No skill jobs such as retail pay the bare minimum they can get away with, I applied for a job in tesco and asda as a shelf stacker and would have been paid £6 or so an hour, and would need to do a 50 hour week to make what I did in the school doing 30 hours!
Originally Posted by GrumbleDook
Agreed. I have no issue with people if they can't afford it, but a few I have interviewed have actually said (and I quote) "I am only here to keep the job seekers happy" outside of the interview. One was a genuine case and as you said, we pointed him to a charity shop to pick up a suit (he managed to pick up an armani suit for £12!!!) and he got the job. I am more than happy to help people.
They can be. If a claimant attends an interview and conducts themselves in a manner they know will disqualify them for a job then it is dealt with as if they failed to turn up for the interview. I have grassed people up for this before. The problem about clothing is that they might not own a suit, or even shirt and tie. If they can reasonably explain that they do intend to be appropriately dressed if they get the job then this is fine. I would not like to discriminate against people just because they are below the breadline. I know of schools who, when people have turned up poorly dressed for interviews, put them in touch with local charities who can help on that side until the wage comes rolling in. It is a hand up, not a hand out.
Those that have paid into the system yes deserve something, but there are some of those people that have worked and now stay on benefits as its easier.
You can't complain about people who never worked and with no intention of working and then try to lump into there people who have worked (like yourself) and have no job at the moment. That sort of attitude might be fine with the daily fail readership who want to see their taxes only spent on them, but is not a realistic position. It deals with a small minority and is used to justify attitudes against *all* those claiming benefits, including those on disability support.
I am not saying nationalise the services on the whole, but have a nationalised service running along side the private companies - whether it is trains, buses, fuel, energy, whatever. I suggested the coal mines as an example btw. As for banks, yes I agree.

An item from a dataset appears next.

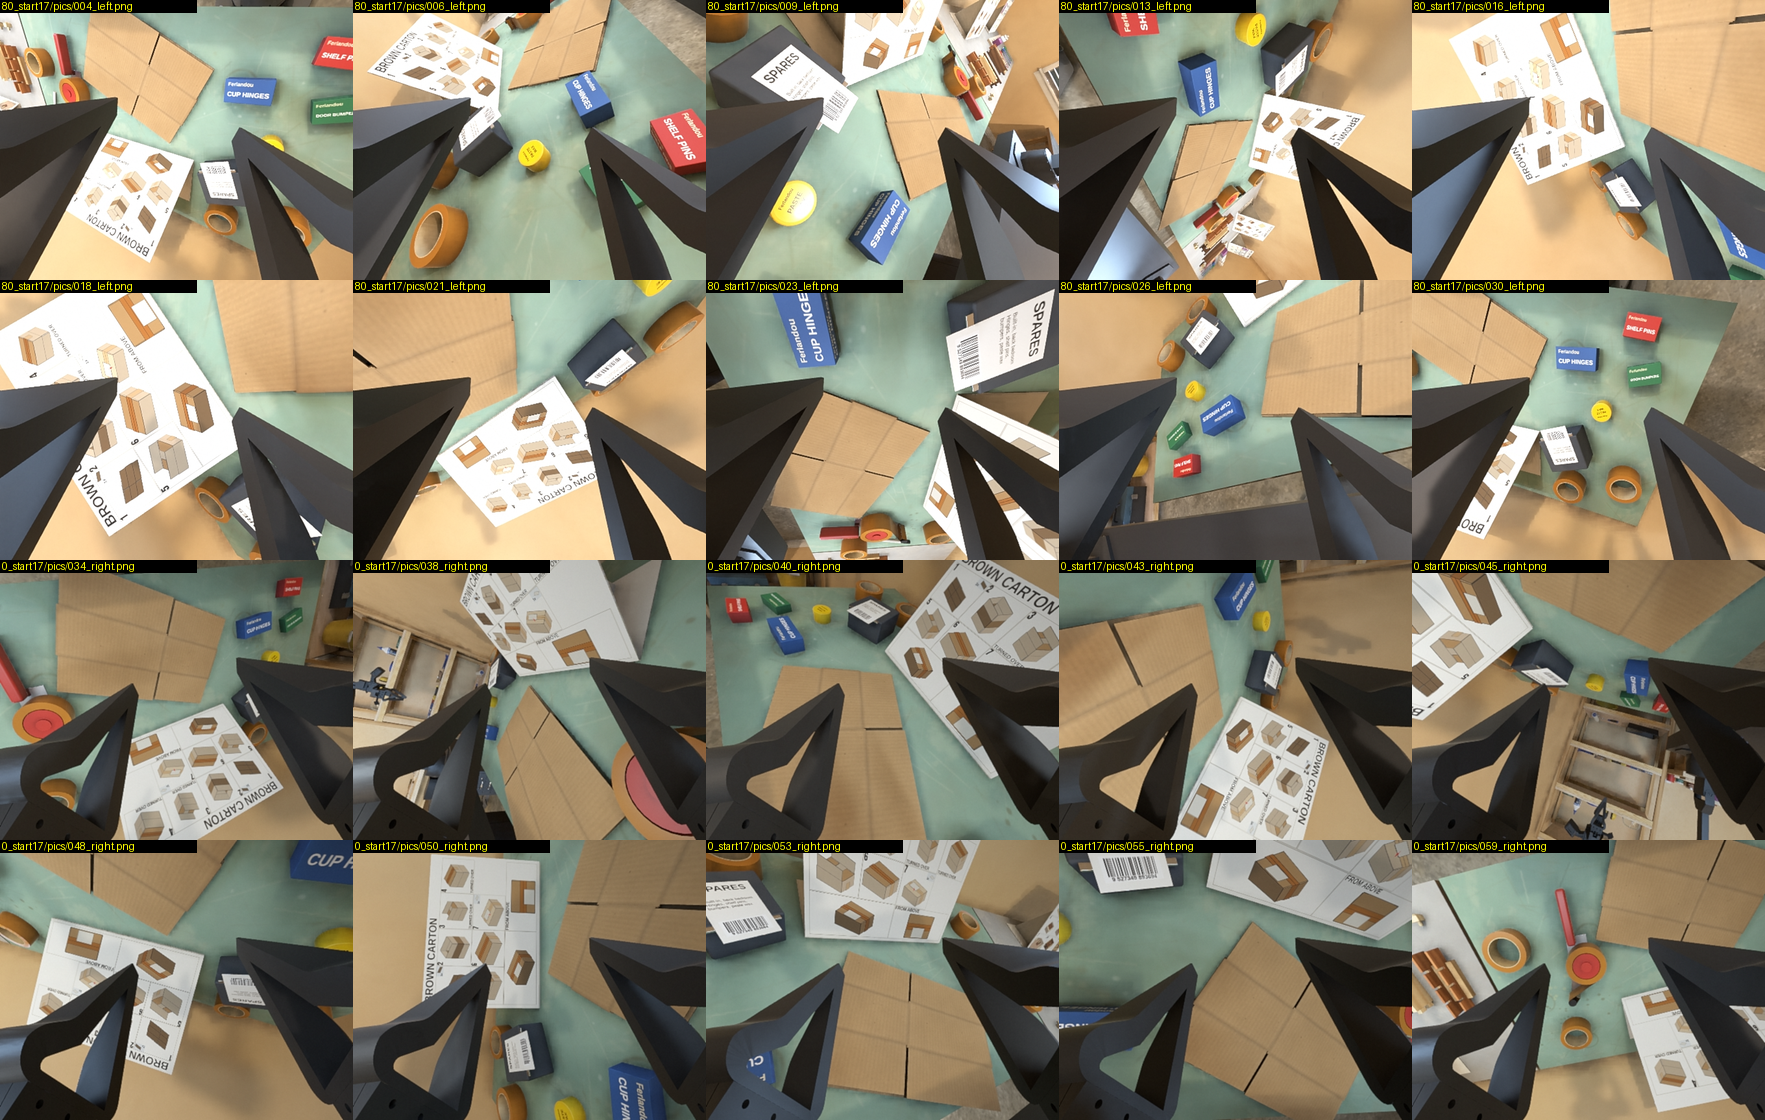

The mines? You are kidding? Nationalisation of core services? Do you understand the relationship between growth in profits and growth in jobs? The mines were not profitable for many years. It is a very inefficient way of getting energy and the investment needed (from our taxes) is unlikely to see any payback in the near future. I think it was the Express who ran an article about this as an idea around 3 years ago and got most of the figures wrong. Nationalisation or energy companies would also take investment we don't have. You then also run into the problem we are having with the attitude to the banks we have large chunks in ... We want them to make a profit as this pays back the investment the state has made. The people who can do this want a wage (and perks) equivalent to what they would get in other banks ... And yet we moan about the wages they get. The same will happen in anything you nationalise. You have to pay the equivalent rates as they would get elsewhere ... Unless you add an extra bit to it ... Public service. The idea that you are doing a public service is no longer seen as a high priority, partly because it is not portrayed as something rewarding. In fact the same media will have a go at anything they can which promotes public service, unless they can jump on a bandwagon, or happily publish / show others knocking it too. It doesn't help when you have politicians from all side who do the same.
OK, you have me on that one, but something does need to give!
Saying we need wholesale reform is not going to work either, as this is just part of politics. There are too few cross department groups and too many conflicting agendas. Free schools is another way of saying "don't trust the state to give you children education" so why on earth would you trust the state to look after banks, energy, rail? We get told outsourcing to companies who have made profits running companies well is better than letting councils waste money. In the same voice we get told our NHS is the best in the world, but needs wholesale change ...
And yes, some of the above is correct, but try to read between the line and understand what is selective use of information to prove a point. I could spend all day pointing out where Mr Gove has been selective about his attitude on support staff in schools, or his use of data to justify his departments agenda. Others, however, do it far better than me.